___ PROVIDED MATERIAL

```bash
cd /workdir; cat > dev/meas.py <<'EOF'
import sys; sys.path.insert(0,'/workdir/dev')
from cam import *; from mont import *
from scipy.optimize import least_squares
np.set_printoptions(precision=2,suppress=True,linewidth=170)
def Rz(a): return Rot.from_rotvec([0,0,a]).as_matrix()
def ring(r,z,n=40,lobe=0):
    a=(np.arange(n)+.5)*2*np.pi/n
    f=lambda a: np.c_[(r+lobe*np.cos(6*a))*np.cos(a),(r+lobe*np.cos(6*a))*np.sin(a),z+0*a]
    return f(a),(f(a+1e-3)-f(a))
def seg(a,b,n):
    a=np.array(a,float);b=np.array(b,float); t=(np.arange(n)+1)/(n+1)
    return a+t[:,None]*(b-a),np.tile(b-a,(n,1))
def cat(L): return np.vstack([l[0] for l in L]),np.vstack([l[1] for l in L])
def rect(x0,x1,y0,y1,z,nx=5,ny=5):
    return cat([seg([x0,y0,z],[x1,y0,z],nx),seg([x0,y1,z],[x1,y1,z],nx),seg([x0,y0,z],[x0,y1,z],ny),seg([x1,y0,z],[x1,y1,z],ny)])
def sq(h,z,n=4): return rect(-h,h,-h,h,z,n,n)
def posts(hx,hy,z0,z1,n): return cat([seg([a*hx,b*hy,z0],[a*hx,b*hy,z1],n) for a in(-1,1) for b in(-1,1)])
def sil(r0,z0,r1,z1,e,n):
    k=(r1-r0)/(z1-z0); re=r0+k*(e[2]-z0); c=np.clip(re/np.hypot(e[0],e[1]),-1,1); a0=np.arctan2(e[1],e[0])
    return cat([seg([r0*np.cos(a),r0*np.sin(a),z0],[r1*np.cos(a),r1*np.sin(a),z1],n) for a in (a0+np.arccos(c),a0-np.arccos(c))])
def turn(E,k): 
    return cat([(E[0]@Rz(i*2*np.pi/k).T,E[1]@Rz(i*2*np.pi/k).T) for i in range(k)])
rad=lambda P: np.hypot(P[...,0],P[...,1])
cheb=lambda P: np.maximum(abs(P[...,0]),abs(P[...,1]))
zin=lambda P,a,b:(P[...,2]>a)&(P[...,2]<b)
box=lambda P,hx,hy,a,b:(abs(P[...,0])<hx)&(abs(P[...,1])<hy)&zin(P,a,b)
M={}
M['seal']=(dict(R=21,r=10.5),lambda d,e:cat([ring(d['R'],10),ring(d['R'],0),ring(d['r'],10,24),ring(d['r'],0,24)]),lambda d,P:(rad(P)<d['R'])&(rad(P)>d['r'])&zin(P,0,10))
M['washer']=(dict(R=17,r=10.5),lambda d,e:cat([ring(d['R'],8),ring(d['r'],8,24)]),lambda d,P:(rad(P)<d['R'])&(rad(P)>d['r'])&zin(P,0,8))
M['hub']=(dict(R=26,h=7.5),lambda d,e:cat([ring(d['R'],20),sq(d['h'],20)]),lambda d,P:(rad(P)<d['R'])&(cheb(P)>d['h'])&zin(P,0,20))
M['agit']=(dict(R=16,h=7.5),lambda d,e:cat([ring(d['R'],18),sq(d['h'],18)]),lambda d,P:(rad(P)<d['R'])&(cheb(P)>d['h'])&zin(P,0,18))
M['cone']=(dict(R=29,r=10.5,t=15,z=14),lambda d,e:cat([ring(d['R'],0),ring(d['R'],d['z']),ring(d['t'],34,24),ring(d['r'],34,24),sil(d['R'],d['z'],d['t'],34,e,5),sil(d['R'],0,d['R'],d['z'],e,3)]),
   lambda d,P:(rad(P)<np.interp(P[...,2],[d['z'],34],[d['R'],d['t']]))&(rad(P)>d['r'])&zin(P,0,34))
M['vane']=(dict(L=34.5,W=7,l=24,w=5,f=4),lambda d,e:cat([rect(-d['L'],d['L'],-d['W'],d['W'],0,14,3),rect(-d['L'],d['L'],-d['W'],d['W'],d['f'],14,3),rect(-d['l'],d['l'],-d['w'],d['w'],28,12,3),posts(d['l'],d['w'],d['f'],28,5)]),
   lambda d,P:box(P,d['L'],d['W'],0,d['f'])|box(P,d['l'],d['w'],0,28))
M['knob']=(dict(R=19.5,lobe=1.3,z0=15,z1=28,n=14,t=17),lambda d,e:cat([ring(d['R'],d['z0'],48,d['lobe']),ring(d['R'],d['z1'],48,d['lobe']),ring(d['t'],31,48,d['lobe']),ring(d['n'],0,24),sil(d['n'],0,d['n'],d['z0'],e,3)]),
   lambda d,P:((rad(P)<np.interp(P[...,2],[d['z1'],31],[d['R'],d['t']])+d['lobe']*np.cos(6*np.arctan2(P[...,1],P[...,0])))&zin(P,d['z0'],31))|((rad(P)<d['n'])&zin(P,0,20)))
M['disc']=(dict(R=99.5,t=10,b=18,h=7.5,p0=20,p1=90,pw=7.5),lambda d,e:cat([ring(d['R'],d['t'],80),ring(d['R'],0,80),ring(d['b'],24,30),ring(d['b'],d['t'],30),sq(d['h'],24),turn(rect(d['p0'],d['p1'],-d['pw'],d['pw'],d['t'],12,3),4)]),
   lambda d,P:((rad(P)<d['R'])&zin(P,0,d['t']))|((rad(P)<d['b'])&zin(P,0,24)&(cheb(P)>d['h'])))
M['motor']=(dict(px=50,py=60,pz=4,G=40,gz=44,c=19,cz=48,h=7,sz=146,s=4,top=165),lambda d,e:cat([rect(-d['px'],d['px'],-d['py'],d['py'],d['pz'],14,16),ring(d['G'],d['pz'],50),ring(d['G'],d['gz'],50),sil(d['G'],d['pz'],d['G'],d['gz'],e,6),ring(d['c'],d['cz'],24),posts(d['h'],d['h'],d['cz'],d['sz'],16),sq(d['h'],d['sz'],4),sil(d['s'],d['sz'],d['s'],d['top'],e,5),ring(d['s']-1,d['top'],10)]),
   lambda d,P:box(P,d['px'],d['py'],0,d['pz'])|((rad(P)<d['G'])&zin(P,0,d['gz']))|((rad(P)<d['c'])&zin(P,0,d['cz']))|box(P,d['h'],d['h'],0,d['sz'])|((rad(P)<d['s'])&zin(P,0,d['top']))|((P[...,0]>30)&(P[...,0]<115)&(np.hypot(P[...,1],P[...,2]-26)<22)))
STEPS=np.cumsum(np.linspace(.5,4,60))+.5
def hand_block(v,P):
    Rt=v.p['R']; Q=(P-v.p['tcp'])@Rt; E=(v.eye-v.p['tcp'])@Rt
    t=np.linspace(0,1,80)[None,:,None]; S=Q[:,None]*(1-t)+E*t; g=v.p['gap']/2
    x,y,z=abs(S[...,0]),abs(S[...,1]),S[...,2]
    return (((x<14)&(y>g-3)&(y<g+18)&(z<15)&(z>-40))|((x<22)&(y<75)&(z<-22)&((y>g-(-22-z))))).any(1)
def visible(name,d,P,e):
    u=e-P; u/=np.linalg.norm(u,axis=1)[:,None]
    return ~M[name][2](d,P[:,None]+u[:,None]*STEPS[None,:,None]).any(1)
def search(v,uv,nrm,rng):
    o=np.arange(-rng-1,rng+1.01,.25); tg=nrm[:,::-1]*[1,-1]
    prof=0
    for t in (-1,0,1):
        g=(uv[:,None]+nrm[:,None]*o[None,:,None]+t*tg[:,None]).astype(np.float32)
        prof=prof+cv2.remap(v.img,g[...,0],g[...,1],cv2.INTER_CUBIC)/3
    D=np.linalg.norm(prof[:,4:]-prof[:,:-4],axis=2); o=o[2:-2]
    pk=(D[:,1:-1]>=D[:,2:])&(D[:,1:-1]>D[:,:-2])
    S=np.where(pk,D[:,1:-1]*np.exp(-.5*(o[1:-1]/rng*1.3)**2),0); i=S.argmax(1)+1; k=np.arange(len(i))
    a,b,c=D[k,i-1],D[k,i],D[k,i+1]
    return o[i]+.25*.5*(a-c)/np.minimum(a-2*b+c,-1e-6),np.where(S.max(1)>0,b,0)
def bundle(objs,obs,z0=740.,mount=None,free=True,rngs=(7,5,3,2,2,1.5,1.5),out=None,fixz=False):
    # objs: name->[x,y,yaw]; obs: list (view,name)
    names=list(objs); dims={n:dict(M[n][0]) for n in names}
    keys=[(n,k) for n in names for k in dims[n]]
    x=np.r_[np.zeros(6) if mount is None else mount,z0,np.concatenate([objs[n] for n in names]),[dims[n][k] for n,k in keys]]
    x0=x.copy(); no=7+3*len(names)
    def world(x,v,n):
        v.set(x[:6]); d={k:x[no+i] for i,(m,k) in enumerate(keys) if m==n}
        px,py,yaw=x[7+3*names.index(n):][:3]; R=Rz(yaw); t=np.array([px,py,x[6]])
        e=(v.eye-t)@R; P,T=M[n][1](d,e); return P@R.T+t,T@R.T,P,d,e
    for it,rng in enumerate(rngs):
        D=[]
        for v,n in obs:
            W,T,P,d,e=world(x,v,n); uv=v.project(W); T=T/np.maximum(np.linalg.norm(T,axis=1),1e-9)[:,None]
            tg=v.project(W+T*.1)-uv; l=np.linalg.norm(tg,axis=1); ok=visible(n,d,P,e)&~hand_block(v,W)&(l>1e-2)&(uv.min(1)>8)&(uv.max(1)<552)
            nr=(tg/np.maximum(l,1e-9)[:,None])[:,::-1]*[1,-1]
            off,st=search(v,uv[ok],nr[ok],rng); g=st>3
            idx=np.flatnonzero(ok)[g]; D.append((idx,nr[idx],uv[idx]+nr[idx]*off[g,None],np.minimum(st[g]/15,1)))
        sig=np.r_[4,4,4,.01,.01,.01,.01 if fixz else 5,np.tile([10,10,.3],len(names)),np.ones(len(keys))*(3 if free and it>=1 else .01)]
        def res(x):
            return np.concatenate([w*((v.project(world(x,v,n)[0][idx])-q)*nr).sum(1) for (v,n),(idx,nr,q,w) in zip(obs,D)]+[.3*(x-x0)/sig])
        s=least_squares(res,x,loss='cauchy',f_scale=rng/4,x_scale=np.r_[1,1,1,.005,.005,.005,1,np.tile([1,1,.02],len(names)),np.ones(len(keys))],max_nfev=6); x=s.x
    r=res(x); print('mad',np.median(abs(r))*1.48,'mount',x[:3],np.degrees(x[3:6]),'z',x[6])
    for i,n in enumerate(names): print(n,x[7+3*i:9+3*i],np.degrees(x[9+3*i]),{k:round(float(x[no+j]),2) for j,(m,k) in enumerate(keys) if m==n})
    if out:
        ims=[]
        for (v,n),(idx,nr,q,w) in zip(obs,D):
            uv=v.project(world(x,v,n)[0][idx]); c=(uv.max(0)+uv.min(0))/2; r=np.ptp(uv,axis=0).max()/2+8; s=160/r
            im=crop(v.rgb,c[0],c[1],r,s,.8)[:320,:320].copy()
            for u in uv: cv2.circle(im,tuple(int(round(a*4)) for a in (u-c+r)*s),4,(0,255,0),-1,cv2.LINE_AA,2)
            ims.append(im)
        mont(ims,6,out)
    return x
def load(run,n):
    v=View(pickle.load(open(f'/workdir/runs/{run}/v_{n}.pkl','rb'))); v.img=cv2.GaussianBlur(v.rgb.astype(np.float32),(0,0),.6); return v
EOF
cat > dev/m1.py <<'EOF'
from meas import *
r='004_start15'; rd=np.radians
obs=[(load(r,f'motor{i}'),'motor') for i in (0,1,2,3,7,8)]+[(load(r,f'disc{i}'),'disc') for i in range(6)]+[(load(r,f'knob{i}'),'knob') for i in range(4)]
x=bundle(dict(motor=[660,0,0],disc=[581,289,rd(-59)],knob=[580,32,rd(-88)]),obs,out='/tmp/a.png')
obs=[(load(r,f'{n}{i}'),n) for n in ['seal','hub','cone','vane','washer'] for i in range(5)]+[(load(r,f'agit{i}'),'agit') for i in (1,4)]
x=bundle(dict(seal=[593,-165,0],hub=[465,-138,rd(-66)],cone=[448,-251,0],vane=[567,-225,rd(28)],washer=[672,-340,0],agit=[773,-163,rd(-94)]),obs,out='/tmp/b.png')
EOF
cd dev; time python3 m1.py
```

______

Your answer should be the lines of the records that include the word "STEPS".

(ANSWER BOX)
STEPS=np.cumsum(np.linspace(.5,4,60))+.5
    return ~M[name][2](d,P[:,None]+u[:,None]*STEPS[None,:,None]).any(1)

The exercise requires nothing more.